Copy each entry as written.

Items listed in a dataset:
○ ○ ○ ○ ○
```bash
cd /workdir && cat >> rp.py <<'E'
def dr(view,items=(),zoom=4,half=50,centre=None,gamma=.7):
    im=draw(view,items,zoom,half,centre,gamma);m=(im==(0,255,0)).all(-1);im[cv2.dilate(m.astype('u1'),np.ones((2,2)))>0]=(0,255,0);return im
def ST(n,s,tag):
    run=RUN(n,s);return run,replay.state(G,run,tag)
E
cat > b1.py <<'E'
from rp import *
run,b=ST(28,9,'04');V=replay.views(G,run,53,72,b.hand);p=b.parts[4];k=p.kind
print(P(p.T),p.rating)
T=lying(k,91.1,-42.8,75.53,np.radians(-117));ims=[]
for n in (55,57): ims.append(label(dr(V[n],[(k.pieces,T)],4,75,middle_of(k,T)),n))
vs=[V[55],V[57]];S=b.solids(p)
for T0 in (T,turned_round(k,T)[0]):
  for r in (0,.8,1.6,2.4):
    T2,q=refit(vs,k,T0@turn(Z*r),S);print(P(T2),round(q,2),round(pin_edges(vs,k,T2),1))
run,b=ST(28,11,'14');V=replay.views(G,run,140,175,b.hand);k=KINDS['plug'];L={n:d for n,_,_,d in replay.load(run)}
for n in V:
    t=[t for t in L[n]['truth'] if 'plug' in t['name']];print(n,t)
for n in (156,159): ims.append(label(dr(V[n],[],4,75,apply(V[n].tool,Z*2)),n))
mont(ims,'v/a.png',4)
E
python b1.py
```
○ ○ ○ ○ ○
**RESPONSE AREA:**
```bash
cd /workdir && cat >> rp.py <<'E'
def dr(view,items=(),zoom=4,half=50,centre=None,gamma=.7):
    im=draw(view,items,zoom,half,centre,gamma);m=(im==(0,255,0)).all(-1);im[cv2.dilate(m.astype('u1'),np.ones((2,2)))>0]=(0,255,0);return im
def ST(n,s,tag):
    run=RUN(n,s);return run,replay.state(G,run,tag)
E
cat > b1.py <<'E'
from rp import *
run,b=ST(28,9,'04');V=replay.views(G,run,53,72,b.hand);p=b.parts[4];k=p.kind
print(P(p.T),p.rating)
T=lying(k,91.1,-42.8,75.53,np.radians(-117));ims=[]
for n in (55,57): ims.append(label(dr(V[n],[(k.pieces,T)],4,75,middle_of(k,T)),n))
vs=[V[55],V[57]];S=b.solids(p)
for T0 in (T,turned_round(k,T)[0]):
  for r in (0,.8,1.6,2.4):
    T2,q=refit(vs,k,T0@turn(Z*r),S);print(P(T2),round(q,2),round(pin_edges(vs,k,T2),1))
run,b=ST(28,11,'14');V=replay.views(G,run,140,175,b.hand);k=KINDS['plug'];L={n:d for n,_,_,d in replay.load(run)}
for n in V:
    t=[t for t in L[n]['truth'] if 'plug' in t['name']];print(n,t)
for n in (156,159): ims.append(label(dr(V[n],[],4,75,apply(V[n].tool,Z*2)),n))
mont(ims,'v/a.png',4)
E
python b1.py
```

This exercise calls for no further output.